Вероятно, возвращаясь из этих поездок, я так и лучился самодовольством. Мы с Морин постоянно спорили, стоило ли ей тратить жизнь на заботу о пациентах в психиатрическом отделении, рассуждали о науке ради науки и о сложных отношениях между научными открытиями и медицинским уходом.
– Изучать людей, конечно, важно, – помнится, говорила Морин. – Однако помогать им справляться с трудностями и болезнями – более правильное использование ресурсов.
– Если мы перестанем заниматься научными исследованиями, болезни и связанные с ними проблемы никуда не денутся! – парировал я.
– Результаты исследований, может, и спасут кого-нибудь, но лишь спустя много лет. Большинство ваших открытий в настоящем ни к чему не ведет. Пациенты, которые тратят время и силы на участие в исследованиях, не получат никакой помощи, хотя наивно надеются изменить свою жизнь к лучшему.
– Я всегда сообщаю пациентам, что им моя работа не поможет.
– Неужели? Какой ты добрый!
В нашем вечном споре всегда слышались и нотки противоборства Англии и Шотландии. С начала времен англичане, холодные, корыстные наемники, угнетали шотландцев, честных, страстных и простодушных. Некоторым образом наш спор «чистая наука против ухода за больными» отражал вековое противостояние народов.

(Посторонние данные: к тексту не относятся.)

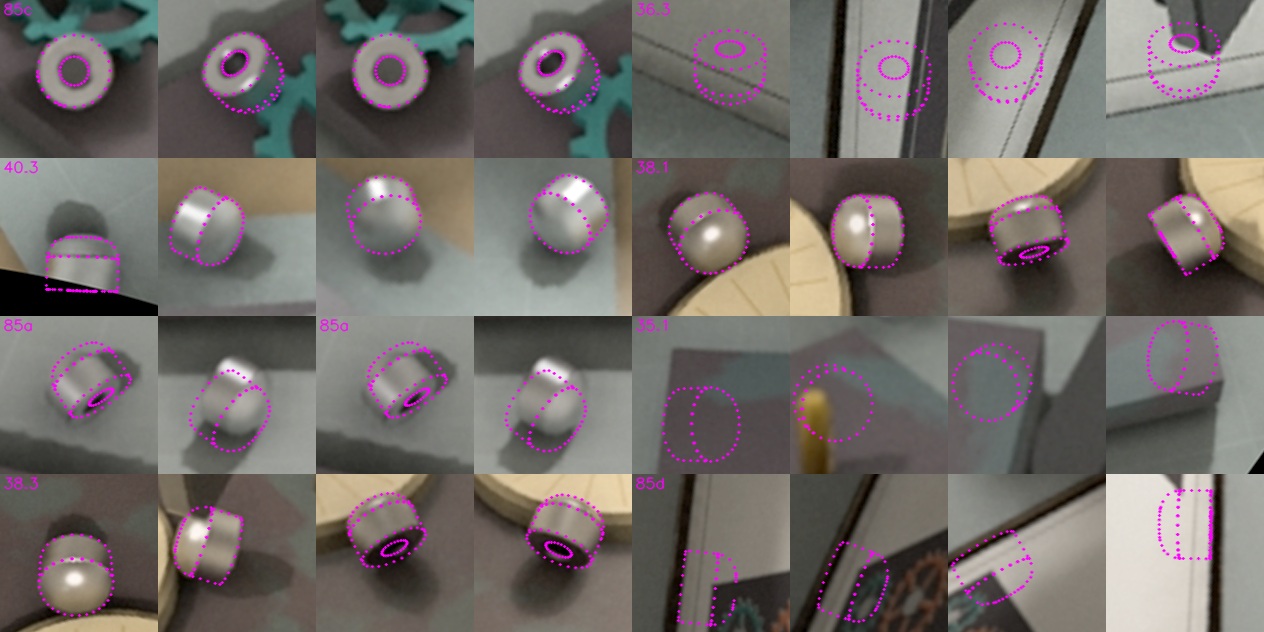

В конце концов я встретил другую девушку, расстался с Морин и съехал от нее. Произошло это в 1990-м, как раз в год экономического кризиса в Великобритании, когда рынку недвижимости особенно сильно досталось. Квартира, за которую мы с Морин заплатили шестьдесят тысяч фунтов, в одночасье подешевела до тридцати тысяч. На нас повис огромный долг. Проценты по ипотечному займу удвоились, и мы едва сводили концы с концами, пока Морин жила в квартире. Когда же к ней въехал новый приятель, стало еще хуже. Чтобы выплачивать ипотеку, нам пришлось сдать квартиру друзьям из Бразилии, однако Морин отказалась вести какие-либо дела, связанные с недвижимостью. Я собирал арендную плату, переводил деньги банку, занимался налогами и мелким ремонтом, когда требовалось. К тому времени мы с Морин перестали разговаривать – просто обменивались гневными письмами по электронной почте. Меня пустил к себе пожить приятель в северном Лондоне, и я спал на полу в его квартирке, от которой мне приходилось целый час добираться по утрам на машине к пациентам в больнице Модсли. Предыдущие владельцы квартиры, где я теперь жил, забрали кошек, но оставили блох. Тоскливое было время.
В тот год, пока я обследовал пациента за пациентом в южном Лондоне, тщательно записывал все детали их черепно-мозговых травм и истории их жизни, нечто непонятное стало происходить с моей матерью. Ее одолевали невыносимые головные боли, и она вдруг начала странно себя вести. Однажды днем она ушла на несколько часов, а когда вернулась, сообщила, что ходила в кинотеатр неподалеку. Моя мама уже много лет не ходила в кино, тем более одна, без подруг, средь бела дня! Ей недавно исполнилось пятьдесят лет, и наш семейный доктор решил, что и головные боли, и странности в поведении – следствие менопаузы. К сожалению, он ошибся. Однажды вечером, когда мои родители смотрели телевизор, отец спросил маму, показывая на женщину в левом углу экрана:
– Как тебе нравится платье вон на той актрисе?
– Разве там есть женщина?
Мама ее не видела. Точнее, она не видела ничего, что должно было бы попасть в поле зрения ее левого глаза.
К головным болям и странному поведению добавилась односторонняя слепота. Теперь маме было опасно вести привычный образ жизни. Ей требовалась помощь, чтобы перейти улицу. Представьте, что ваше поле зрения резко сократилось. (Поле зрения – это все, что вы видите, когда держите голову ровно и смотрите вперед.) Дело в том, что наш мозг великолепно адаптируется к всевозможным изменениям, и в такой ситуации попросту показывает нам только то, что мы в состоянии видеть, полностью игнорируя то, что видеть мы не можем. Отсутствующая часть при этом вовсе не окрашивается черным и не превращается в пустое пространство – она полностью исчезает. Переходить дорогу, не видя и не зная, что творится у вас с левой стороны, крайне опасно, и мы не могли позволить маме так рисковать.